Menurut Ridwan seharusnya pelayanan jasa teleponi dasar harus diatur, jangan sebesa-bebasnya. Pemberian lisensi harus dibatasi dengan proses seleksi. Selain itu dalam RPM Penyelenggaraan Jasa Telekomunikasi juga dibuka peluang para penyelenggara jasa telekomunikasi mendapatkan penomoran. Seharusnya penomoran diberikan kepada penyelenggara jaringan telekomunikasi. Jika para penyelenggara jasa telekomunikasi ini diberikan lisensi dan penomoran yang sebebas-bebasnya, Ridwan yakin industri telekomunikasi nasional akan rusak.
Para penyedia jasa telekomunikasi bisa memiliki layanan teleponi dasar tanpa harus membuat jaringan. Sehingga operator penyedia jaringan yang telah ada bisa dipaksa untuk menyewakan jaringan mereka kepada pengusaha penyedia jasa telekomunikasi. “Seharusnya berdasarkan UU Telekomunikasi dan Peraturan Pemerintah yang ada para penyelenggara jasa yang beroperasi di Indonesia harus memiliki jaringan baru bisa melakukan penjualan jasa telekomunikasi. Sehingga jasa itu ikut jaringan. Bukan jaringan yang mengikuti jasa. RPM ini liberal sekali dan membuka peluang MVNO,”terang Ridwan, dalam pernyataan tertulis, Kamis (14/12).

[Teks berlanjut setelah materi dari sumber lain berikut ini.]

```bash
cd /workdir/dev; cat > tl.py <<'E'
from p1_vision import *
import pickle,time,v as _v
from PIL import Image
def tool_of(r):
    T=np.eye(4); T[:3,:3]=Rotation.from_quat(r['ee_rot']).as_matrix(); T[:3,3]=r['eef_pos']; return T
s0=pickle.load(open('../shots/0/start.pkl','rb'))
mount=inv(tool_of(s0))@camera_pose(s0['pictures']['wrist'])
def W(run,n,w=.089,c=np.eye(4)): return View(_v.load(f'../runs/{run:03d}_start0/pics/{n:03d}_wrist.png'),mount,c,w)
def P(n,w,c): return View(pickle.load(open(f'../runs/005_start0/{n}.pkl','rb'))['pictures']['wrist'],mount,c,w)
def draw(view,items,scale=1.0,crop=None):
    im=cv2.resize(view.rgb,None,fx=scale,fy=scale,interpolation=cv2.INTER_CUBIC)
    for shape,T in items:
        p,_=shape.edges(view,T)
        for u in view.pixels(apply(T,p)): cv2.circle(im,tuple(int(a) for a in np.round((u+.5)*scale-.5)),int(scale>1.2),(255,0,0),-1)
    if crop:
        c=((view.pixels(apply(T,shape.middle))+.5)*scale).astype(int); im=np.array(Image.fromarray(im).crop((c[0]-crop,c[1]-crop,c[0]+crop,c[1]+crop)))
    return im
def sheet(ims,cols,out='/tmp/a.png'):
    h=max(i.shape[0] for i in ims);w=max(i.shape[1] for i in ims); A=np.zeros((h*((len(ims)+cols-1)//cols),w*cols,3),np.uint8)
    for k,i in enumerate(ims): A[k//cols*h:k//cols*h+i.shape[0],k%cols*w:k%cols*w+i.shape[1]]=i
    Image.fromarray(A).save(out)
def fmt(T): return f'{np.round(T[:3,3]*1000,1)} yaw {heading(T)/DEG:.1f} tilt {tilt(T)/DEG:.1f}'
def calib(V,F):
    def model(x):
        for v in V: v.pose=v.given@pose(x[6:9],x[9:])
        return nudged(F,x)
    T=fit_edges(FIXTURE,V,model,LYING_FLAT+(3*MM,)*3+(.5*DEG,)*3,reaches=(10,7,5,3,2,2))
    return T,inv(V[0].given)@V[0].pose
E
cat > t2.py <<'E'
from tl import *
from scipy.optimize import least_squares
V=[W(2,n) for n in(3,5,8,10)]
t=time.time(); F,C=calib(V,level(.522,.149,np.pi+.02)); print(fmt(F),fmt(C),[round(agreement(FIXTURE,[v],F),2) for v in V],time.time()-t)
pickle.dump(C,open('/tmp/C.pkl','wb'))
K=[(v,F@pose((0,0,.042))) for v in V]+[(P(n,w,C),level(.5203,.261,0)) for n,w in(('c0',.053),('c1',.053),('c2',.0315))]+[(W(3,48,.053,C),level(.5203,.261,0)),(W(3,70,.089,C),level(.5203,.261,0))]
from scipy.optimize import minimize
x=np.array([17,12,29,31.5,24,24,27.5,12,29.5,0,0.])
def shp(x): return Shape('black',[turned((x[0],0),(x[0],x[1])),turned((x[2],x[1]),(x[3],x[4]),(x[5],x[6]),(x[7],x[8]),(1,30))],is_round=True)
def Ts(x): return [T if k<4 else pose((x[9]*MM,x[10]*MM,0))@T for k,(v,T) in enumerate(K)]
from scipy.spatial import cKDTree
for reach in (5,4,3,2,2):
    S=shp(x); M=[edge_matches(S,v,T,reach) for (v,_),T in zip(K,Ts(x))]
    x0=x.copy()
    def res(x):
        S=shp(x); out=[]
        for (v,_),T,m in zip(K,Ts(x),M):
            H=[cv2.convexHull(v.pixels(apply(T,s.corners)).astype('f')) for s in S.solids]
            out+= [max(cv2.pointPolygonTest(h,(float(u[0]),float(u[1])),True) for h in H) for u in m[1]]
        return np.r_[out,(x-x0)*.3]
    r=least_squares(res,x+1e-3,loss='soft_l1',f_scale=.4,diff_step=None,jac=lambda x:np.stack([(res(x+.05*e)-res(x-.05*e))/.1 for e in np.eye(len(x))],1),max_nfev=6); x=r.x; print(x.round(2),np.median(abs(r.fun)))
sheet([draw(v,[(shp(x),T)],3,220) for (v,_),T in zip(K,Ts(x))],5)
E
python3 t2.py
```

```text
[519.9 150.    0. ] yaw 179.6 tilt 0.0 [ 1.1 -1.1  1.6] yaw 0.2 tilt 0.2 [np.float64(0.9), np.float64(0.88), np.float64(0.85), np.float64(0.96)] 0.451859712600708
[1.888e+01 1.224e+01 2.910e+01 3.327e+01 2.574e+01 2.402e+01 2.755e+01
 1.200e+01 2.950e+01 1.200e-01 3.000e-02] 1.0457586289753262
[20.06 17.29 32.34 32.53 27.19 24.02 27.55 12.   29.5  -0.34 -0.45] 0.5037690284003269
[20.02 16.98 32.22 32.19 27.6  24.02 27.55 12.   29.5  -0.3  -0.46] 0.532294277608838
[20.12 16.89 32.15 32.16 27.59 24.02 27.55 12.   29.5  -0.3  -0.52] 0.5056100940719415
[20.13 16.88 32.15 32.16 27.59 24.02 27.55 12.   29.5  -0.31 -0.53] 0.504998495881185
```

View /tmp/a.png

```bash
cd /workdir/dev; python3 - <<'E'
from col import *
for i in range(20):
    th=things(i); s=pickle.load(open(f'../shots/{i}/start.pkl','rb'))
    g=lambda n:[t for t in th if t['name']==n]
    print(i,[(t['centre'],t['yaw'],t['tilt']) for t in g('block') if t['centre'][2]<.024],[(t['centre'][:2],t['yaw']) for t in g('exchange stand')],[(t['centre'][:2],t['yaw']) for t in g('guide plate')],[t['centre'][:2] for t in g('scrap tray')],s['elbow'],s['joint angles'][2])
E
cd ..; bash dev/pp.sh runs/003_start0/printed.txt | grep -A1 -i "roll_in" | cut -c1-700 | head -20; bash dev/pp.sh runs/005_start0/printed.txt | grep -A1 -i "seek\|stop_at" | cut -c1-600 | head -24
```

Dengan adanya mobile virtual network operator (MVNO) persaingan di industri telekomunikasi semakin bertambah. Penyedia jasa telekomunikasi multinasional dapat dengan mudah menjadi penyedia jasa teleponi dasar. Jika ini sampai terjadi, rencana pemerintah melakukan konsolidasi industri telekomonikasi nasional tak akan tercapai. Ridwan menilai, RPM Penyelenggaraan Jasa Telekomunikasi tak layak untuk dijadikan regulasi. Selain terlalu liberal, RPM Penyelenggaraan Jasa Telekomunikasi juga bertentangan dengan UU Telekomunikasi dan Peraturan Pemerintah yang ada. “Jika ingin agar regulasi yang ada mengikuti perkembangan dan evolusi di industri telekomunikasi seharusnya Kominfo melakukan revisi UU Telekomunikasi. Bukan membuat peraturan perundang-undangan yang bertentangan dengan UU,” tegas Ridwan.